"A writer, if he is any good, does not describe. He invents or makes out of knowledge personal and impersonal and sometimes he seems to have unexplained knowledge which could come from forgotten racial or family experience… If you describe someone, it is flat, as a photograph is, and from my standpoint a failure. If you make him up from what you know, there should be all the dimensions."
So sayeth Ernest Hemingway.
A fledgling writer, I am but I hesitate to even use the word writer since it feels like a title to be earned. But what is there below that? A dawdler, a doodler, a thinker without following through-er?
I don't brag about my creations; trust me, much of it is not worth bragging about, and I feel a sort of vague disgust when people do. Therein I think, lies my biggest obstacle; judging vs. understanding. Since coming into awareness, and the belief that we are all created equal, having the capacity for so much love, I balk at labeling people.
There was a guy standing on the edge of a very busy road. He was thin, wearing thick glasses, droopy clothing, holding a single grocery bag, waiting for a break in the traffic to be able to cross. I saw him for three seconds, tops, and in that time the first thought that came to mind was that he must be poor. His lips were moving so he must be slightly off-kilter to be talking to himself, and as he stood there he shuffled his feet alternately. I drove by with those first impressions. The image ruminated, and the things that weren't so obvious came into view; he had been smiling with an open face, the glasses might have been a different prescription than he needed because his mouth was open and his teeth were plainly visible as he strained to see clearly. Most of all, he looked happy. Just happy with who he was, where he was and what he was doing, and even where he was headed to, maybe.
There was a woman behind me at the drugstore. She was talking to a young man, who I assumed was her son. She was brusque, and bullish, striking down everything he said with a harsh "Nope." It seemed that her son hadn't received some money that he was owed, and she was sure that if the funds did come through, it wouldn't be the full amount, or the person owing would renege on the whole thing. She was quite successful in degrading both her son and the unknown person in public. Finally, she grudgingly agreed to lend her son the money (which, no doubt, he would be hounded to pay back very soon) and made her way to the ATM at the front of the store. In order to get there, she had to walk by me. She addressed the floor with her "excuse me" and as she shoved by, I had the clearest vision of the kind of person she was. At a gathering perhaps, she would be the one listening to, sharing and taking in all the gossip, storing it away, to be reproduced some other time when it would serve a juicy purpose. She would be the one who knew more than you, and would verbally stamp all over any opinion that differed from hers. She ate fast food. She smoked. She judged with a flick of her eyes and could see nothing of a stranger beyond the surface.

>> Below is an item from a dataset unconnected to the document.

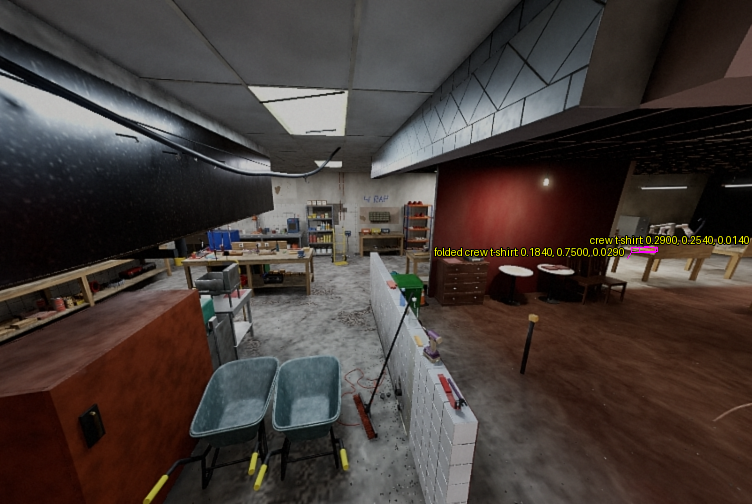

What a strange position for me to be in. With a writer's mind, I see the characters as they are, in an environment of my choosing, playing out scenes and conversations as I imagine would befit their personalities. Then the Buddha mind speaks up and gently reminds me that it is unkind to judge people; to pigeonhole.
I have struggled with this notion for a while: when you receive inspiration from what is around you, what has happened to you, what you have experienced, who you see, how they behave, how do you vanquish the idea of being judgmental to get down to the creative nitty gritty?
"As a writer, you should not judge, you should understand."
And right there, it's quite simple.
The guy crossing the road, the woman in the drugstore; no matter where I put them, they gotta have roots. So that instead of painting a vapid picture, I create a statue with parts and pieces pulled from many memories, an outline that I can fill in with what's in my mind. Judgment is eliminated and in its place, an open heart and mind, delving into what is already known.
But still, you won't read about what I'm working on, why I've been away, have you missed my writing, and oh, this will be great for my next book. Because I'm not trying to elicit your comments or your personal strokes. That's just the ego talking, so write like it's your soul on the page and keep your torment to yourself.
“There is nothing to writing. All you do is sit down at a typewriter and bleed.”